HMOs get a bad press. But cities might need to learn to love them.
I have lived in Edinburgh for 20 years now. When I arrived to take up a new job I lived in a House of Multiple Occupancy (HMO). I was in my mid-twenties and the job I took up was not that well-paid. I was not a priority for social housing, buying a home was way out of reach and renting on my own was unaffordable. So I responded to an advert in the local press seeking someone to rent a room and joined 5 others living in a large flat to the west of the city centre. All six tenants had their own room but shared kitchen, living room and bathroom. Flatmates came and went but we mostly got on well. I still keep in touch with some of these erstwhile strangers two decades on. I was there for three and a half years and it was by far the best thing I could have done, as a new arrival from the West Highlands, knowing almost no-one in the city.
Cities have a lot of people like I was then. They are vital to the economy and as for the cultural life which cities boast, can you imagine cafes, restaurants, theatres and cinemas without people in their late teens or twenties to staff them? Yet because cities are expensive places in which to live these twenty-somethings choose or sometimes have to live in shared flats, that we now called HMOs.
That’s the social and economic backdrop. There’s an environmental case too. It stands to reason, surely, that four people sharing a flat will use less energy and fewer resources than four each occupying separate flats: less electricity, fewer white goods, less water. And less space too. Imagine if we had to close every HMO tomorrow and say that people could only live in self-contained accommodation. Leaving aside the cost, think of the sheer pressure that would put to build on urban land: those precious pockets of open and green space that breathe life into our cities.
Either that or we would be impelled to build upwards, creating new tower blocks to dominate the sky-line. Are either of those alternative scenarios more palatable than HMOS? I doubt it.
So we are left with a clear conclusion. HMOs are a symptom of the way the housing market works, in cities in particular. Seeking to restrict them or even outlaw them altogether ignores that reality.
So where does that leave the older person who is surrounded by shared flats where the other residents are constantly changing and no-one seems to care about the state of the close any more? Or the young family whose children cannot settle at night because of the nocturnal noise from the flat above? While pointing out that these problems are not exclusive to HMOs, I have heard some truly appalling examples of anti-social behaviour that no-one should have to tolerate.
But would restricting or banning HMOs offer relief? Or would the law of unintended consequences swing into action? I believe that the problem would actually get worse. HMOs owners who are currently licensed would seek to dive under the radar and avoid licensing altogether. Flats would be further sub-divided as owners sought to cash in on the continuing demand for shared living within a more restricted supply. This is not idle speculation. Go to Glasgow which operates strict planning rules over HMOs and ask how many unlicensed HMOs there are. Seeking to regulate HMOs out of existence simply gives birth to a shadow sector of providers who are not regulated at all!

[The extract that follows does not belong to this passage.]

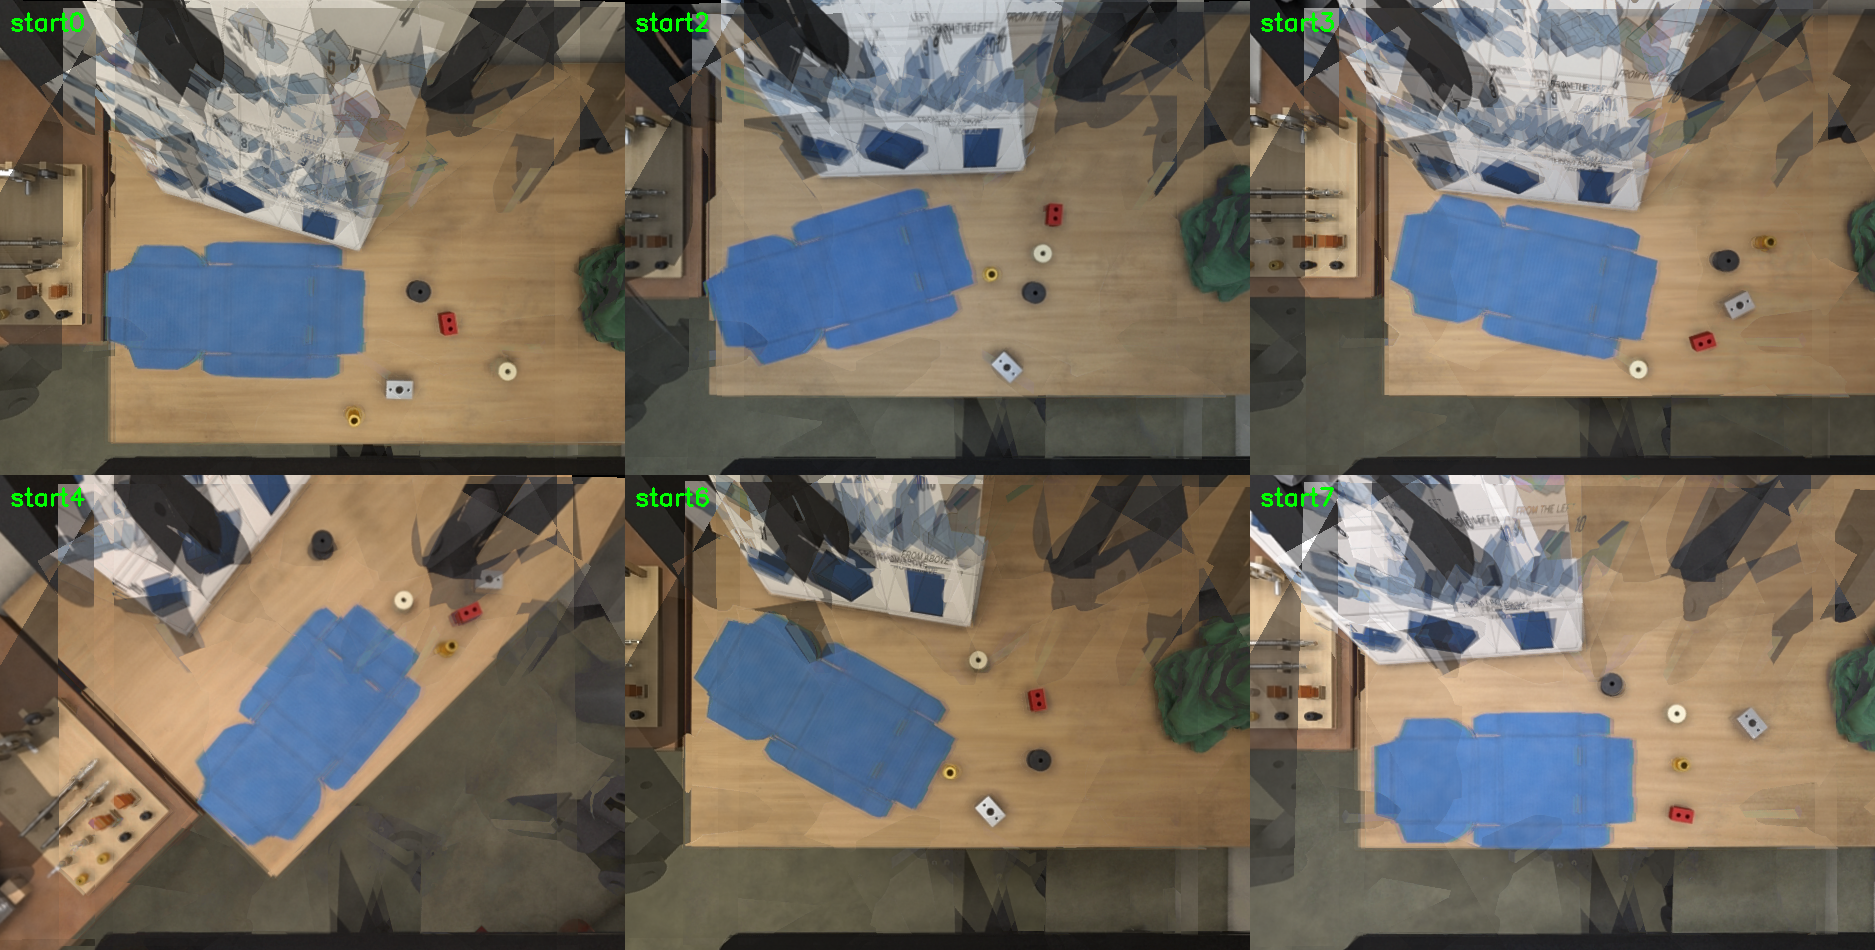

So what is the answer? Doing nothing is not an option. Firstly, I think we should recognise that HMOs are an inevitable feature of cities with strong traditions of higher education and dynamic culturally-strong economies. Secondly, we should acknowledge that landlords, residents and communities have a common interest in a well-regulated, well-managed, professional sector. If the current licensing system is too weak to tackle problems then let’s develop it. If more vigorous enforcement action is needed, then let’s enforce. But, please, let us not pretend that banning HMOs would help.